Counsel argued that even if Marie Young did not acquire the 96 acres by purchase, the Plaintiff had lost his right to bring an action to recover by virtue of long continued adverse possession under the Limitation Ordinance. The period of adverse possession was 12 years and when Russell Grant sold in 1970 this period was already passed and it was too late to bring an action now as the Limitation Ordinance barred that.

It is note worthy that no attempt was made to argue around the holding of a First Certificate of Title. Instead, reliance is placed on the Limitation Ordinance which is not a sword, but a shield.
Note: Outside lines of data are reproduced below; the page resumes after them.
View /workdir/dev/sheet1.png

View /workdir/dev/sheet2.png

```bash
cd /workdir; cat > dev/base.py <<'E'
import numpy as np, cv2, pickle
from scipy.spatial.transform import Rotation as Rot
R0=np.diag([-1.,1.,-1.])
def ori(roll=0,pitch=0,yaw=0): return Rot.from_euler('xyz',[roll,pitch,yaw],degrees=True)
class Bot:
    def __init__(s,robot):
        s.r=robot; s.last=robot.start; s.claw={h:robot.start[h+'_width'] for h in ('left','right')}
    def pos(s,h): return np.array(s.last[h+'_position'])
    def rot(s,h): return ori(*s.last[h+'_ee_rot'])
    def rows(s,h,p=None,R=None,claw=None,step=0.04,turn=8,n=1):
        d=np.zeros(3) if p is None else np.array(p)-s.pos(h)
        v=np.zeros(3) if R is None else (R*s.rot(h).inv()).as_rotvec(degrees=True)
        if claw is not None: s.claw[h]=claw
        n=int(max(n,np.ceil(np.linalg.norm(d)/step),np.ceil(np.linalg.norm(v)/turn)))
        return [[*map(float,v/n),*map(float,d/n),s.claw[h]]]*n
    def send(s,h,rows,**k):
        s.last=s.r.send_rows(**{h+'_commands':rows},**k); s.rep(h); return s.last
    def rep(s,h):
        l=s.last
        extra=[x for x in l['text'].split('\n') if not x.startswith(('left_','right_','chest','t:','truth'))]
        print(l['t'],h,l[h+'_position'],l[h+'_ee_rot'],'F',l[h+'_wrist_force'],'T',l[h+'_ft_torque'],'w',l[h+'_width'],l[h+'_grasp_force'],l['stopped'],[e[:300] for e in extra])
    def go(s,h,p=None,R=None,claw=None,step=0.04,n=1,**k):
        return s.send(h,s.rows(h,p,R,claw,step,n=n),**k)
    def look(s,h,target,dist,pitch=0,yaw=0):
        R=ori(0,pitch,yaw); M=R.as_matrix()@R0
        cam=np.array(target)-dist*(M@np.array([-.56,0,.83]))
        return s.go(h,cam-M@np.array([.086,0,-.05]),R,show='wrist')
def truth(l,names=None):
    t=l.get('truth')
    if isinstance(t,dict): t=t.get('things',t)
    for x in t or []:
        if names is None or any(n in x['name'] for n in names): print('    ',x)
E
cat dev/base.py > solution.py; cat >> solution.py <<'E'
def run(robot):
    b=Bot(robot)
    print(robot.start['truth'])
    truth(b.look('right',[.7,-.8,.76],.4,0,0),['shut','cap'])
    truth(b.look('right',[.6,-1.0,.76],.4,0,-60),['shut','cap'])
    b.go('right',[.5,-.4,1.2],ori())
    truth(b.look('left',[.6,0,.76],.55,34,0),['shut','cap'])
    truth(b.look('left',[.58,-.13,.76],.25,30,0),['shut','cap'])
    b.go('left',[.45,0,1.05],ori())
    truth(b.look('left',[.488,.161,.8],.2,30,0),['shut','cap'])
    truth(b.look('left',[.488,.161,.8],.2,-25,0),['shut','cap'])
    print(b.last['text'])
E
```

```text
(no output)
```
The first question to ask therefore is, has there been a continuous and uninterrupted period of occupation amounting to at least 12 years.

According to the evidence, Harold Humes left Blair Atholl in 1957 and did not return to it until 1964, a period of seven years. So he is not able to speak of events during that period, but it is clear that he never resided on the 96 acres plot so possession cannot be traced through him. The man who was living on the land in dispute was Margarito Ramos, the third named Defendant, and through whom possession appears to be claimed, even he was not living on the land at a certain period, for according to Marie Young, no one was living on the land from 1961 - 1964. So the argument that Marie Young claims by obtaining title by long undisputed possession must fail. For this doctrine to succeed, the possession must be unbroken for a period of at least 12 years and in this case possession was broken at least on one occasion from 1961 to 1964 when Harold Humes returned to Blair Atholl and also it appeared Margarito Ramos. The Defendant having failed to prove possession by virtue of a legal title conferred by purchase and having failed to set up a defence by virtue of the Limitation Ordinance, judgment must be given to the Plaintiffs.

The Plaintiffs are declared to be the rightful owners of that piece of land comprising 97 acres or thereabouts named in the Writ. Further, the Defendants, their servants or agents or representatives are perpetually enjoined from remaining on, entering, or occupying the said lands or any portion thereof. In addition, the Plaintiffs are awarded the sum of $2,000.00 representing nominal damages, in the absence of any evidence of special damages. And, I order the costs of this Action to be borne by the Defendants.